How grateful we should be as we ponder the scriptural promises that Christ “shall rise from the dead, with healing in his wings; and all those who shall believe on his name shall be saved in the kingdom of God.”
Truth #2: Repentance requires an honest heart and real intent.
As we repent and turn to the Lord, it is important that we are honest with ourselves. We must work to overcome the excuse making, blaming, and rationalizing that can divert us from truly turning to the Lord.
And as we repent and turn to the Lord, we must have real intent and be honest with Him whose forgiveness we seek. Genuine confession to God, and when necessary to priesthood leaders, must be full and complete.
Some people who lack understanding about the nature of repentance believe they can sin in a calculated and planned way, expecting to conveniently confess to the bishop and then proceed to the temple, to the mission field, and to other spiritual destinations.
As leaders in the Lord’s restored Church, we have a solemn obligation to teach members to not be seduced by such false thinking.

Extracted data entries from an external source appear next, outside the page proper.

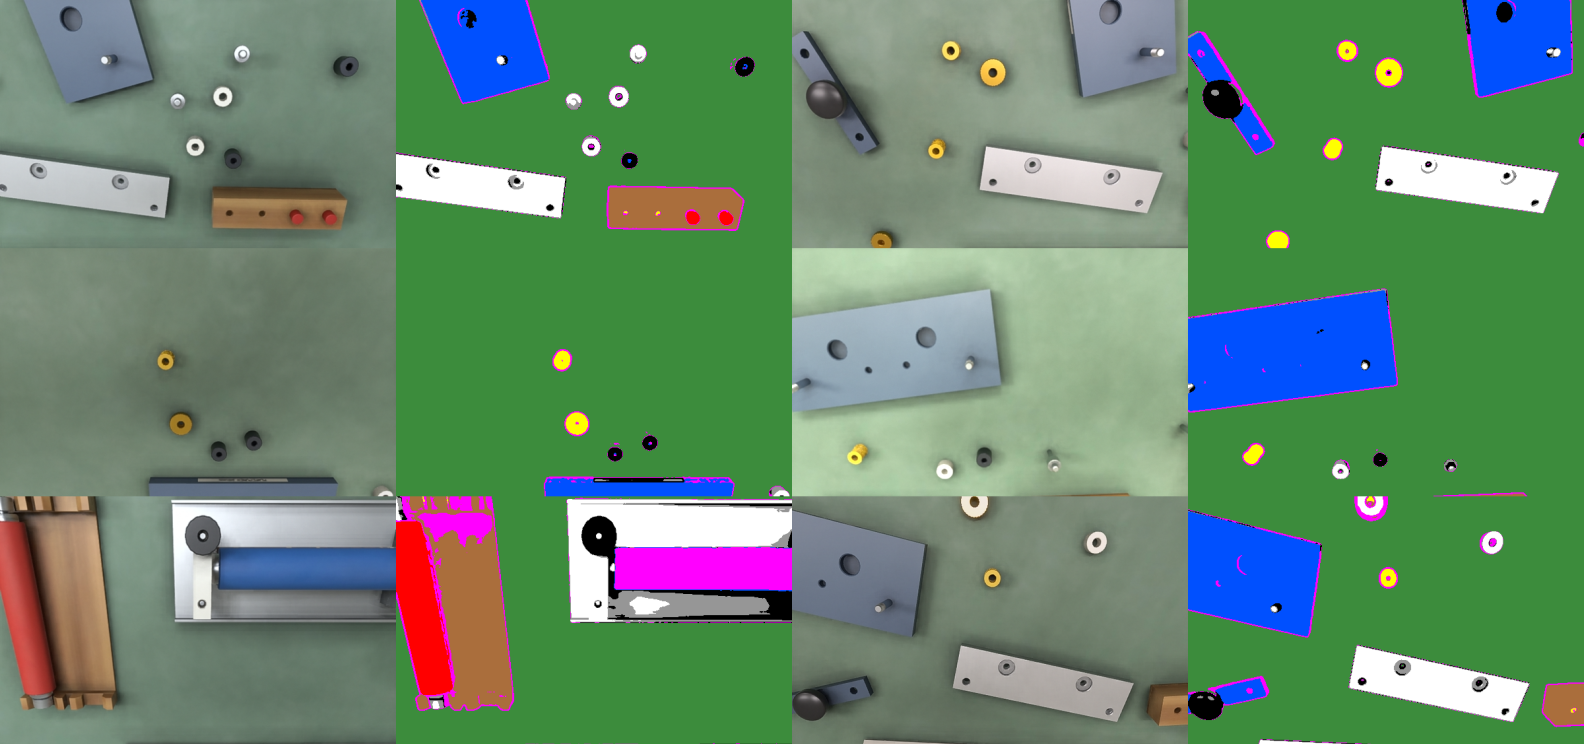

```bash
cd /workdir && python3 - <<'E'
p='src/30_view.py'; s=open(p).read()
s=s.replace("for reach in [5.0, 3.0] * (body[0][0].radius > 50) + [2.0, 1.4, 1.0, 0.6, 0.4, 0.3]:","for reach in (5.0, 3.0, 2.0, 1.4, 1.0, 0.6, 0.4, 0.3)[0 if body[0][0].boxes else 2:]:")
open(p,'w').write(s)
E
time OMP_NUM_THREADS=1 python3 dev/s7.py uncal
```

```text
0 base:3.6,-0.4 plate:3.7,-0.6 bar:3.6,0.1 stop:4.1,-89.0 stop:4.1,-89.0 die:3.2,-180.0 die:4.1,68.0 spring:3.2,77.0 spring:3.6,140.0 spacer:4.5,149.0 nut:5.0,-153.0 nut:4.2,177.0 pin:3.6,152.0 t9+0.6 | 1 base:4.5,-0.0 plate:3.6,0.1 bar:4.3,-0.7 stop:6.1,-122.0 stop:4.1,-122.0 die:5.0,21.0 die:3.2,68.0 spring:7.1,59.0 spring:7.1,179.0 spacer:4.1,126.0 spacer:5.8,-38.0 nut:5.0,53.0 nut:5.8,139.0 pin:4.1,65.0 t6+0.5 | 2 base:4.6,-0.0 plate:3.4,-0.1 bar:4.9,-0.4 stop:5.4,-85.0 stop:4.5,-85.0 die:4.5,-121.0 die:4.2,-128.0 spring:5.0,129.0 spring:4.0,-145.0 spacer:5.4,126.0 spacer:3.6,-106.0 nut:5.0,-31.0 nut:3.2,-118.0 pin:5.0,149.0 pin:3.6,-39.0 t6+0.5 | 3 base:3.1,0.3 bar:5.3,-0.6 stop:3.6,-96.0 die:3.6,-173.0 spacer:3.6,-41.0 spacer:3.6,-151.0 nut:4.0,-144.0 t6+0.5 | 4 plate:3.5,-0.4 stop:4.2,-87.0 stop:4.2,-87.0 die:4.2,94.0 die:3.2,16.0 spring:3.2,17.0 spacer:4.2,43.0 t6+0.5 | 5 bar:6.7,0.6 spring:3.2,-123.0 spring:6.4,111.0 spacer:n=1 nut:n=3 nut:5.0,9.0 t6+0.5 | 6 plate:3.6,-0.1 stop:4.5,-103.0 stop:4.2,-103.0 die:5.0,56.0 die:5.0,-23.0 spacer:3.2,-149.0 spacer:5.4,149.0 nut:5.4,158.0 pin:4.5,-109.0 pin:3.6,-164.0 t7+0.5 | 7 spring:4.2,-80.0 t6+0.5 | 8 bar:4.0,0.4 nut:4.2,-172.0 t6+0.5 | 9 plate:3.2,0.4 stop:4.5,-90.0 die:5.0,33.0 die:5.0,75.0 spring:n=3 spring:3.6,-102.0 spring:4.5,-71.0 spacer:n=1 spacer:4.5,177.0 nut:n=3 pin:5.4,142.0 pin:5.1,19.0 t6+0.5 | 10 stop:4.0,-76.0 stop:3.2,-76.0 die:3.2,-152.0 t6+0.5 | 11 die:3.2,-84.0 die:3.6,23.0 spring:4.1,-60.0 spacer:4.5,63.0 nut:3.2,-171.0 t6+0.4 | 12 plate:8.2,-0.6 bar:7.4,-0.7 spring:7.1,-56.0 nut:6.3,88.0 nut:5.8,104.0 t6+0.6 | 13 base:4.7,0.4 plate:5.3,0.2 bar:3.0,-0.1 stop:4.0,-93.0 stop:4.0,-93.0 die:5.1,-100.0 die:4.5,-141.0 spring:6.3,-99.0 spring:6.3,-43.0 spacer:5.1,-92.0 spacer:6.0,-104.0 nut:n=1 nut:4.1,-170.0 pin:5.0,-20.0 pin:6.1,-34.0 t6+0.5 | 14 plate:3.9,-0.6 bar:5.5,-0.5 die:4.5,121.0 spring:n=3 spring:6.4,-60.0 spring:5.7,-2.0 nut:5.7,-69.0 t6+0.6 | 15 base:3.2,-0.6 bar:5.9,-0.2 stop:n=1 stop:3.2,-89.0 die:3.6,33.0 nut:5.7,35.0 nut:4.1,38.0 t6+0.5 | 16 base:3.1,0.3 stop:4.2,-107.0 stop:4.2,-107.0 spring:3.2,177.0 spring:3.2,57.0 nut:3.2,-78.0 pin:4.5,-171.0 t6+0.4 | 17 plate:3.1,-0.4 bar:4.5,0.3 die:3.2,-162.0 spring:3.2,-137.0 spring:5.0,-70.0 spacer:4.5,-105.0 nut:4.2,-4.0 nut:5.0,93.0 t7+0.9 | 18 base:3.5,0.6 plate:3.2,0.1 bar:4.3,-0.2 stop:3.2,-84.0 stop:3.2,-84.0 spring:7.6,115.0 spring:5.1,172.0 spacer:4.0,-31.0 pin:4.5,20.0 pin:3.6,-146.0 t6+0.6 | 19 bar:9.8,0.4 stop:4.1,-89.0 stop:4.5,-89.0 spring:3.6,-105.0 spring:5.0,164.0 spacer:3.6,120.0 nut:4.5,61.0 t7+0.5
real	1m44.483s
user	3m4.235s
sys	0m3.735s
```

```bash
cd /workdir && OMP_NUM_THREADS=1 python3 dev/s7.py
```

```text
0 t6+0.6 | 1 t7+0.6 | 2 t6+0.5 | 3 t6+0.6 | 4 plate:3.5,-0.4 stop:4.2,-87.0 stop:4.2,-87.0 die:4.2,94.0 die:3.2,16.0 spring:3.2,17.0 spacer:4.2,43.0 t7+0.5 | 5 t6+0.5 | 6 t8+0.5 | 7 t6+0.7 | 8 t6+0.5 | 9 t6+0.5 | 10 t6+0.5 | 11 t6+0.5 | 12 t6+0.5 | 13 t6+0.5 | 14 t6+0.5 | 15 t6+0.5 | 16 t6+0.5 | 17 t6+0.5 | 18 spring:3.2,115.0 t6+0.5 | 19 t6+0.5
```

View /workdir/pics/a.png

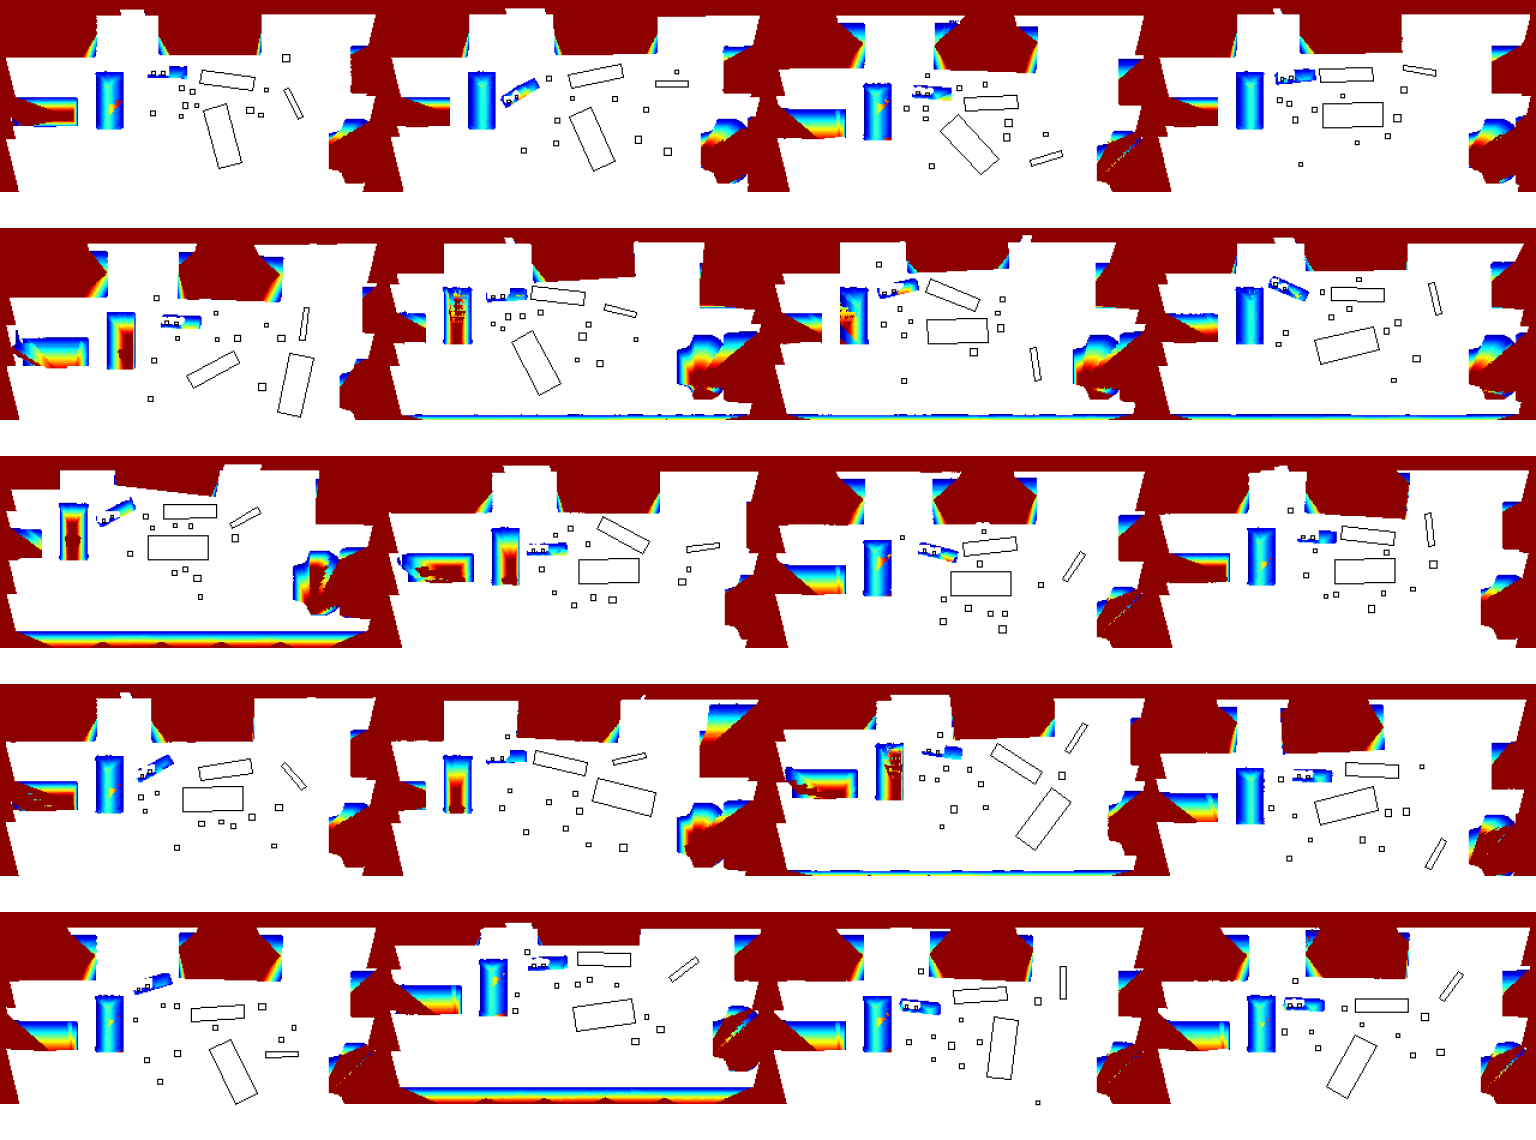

How can a person repent and seek forgiveness with real intent when in fact his or her real intent was to sin? How can a person turn to the Lord with full purpose of heart when repentance is casual, superficial, or timed to avoid public embarrassment? Such premeditated and planned prodigality mocks the Atonement of Christ. Forgiveness from such sin surely is possible, but the pathway one must follow is not easy, and the journey is not short.
Truth #3: Repentance, sacred covenants and ordinances, and the sanctifying power of the Holy Ghost make it possible to always retain a remission of sins.
Emphasized repeatedly in the scriptures is the consistent connectedness among the principle of repentance, the importance of sacred covenants and ordinances, the sanctifying power of the Holy Ghost, and the glorious blessing of always retaining a remission of sins.
As members of the Lord’s restored Church, we are blessed by our initial cleansing from sin associated with baptism and receiving the gift of the Holy Ghost. And that first blessing is magnified by the potential for an ongoing cleansing from sin made possible through the constant companionship and sanctifying power of the Holy Ghost—even the third member of the Godhead. These joyous blessings are vital because “no unclean thing can dwell with God.”
The ordinance of the sacrament is a holy and repeated invitation to repent sincerely and be renewed spiritually; it is central in the process of ongoing sanctification.
The act of partaking of the sacrament in and of itself does not remit sins. But as we repent, prepare conscientiously, and participate in this holy ordinance with a broken heart and a contrite spirit, the promise is that we may always have the Spirit of the Lord to be with us. And then, by the sanctifying power of the Holy Ghost, we can always retain a remission of our sins.
Our Heavenly Father and His Beloved Son do not intend for us to experience spiritual renewal, refreshment, and restoration just once in our lives as we are baptized, receive the gift of the Holy Ghost, and are confirmed as members of the Lord’s restored Church. Baptism by immersion, laying on of hands for the gift of the Holy Ghost, and the sacrament are not isolated and discrete ordinances.
Rather, they are elements in an interrelated and additive pattern of redemptive progress. Each successive covenant and ordinance elevates and enlarges our spiritual purpose, desire, and performance.
The sequence of discipleship is simple and straightforward: exercise faith in the Savior, repent, receive essential covenants and ordinances, change, strive to always retain a remission of sins, and press forward faithfully on the covenant path. The Father’s plan, the Savior’s Atonement, and the first principles and ordinances of the gospel provide the grace we need to progress line upon line and precept upon precept toward our eternal destiny.
Testimony
Repentance and remission of sins are supernal blessings made possible through the infinite and eternal atoning sacrifice of the Lord Jesus Christ. These principles are real, and they are true. I bear witness of the Savior’s divinity, living reality, and matchless love for us.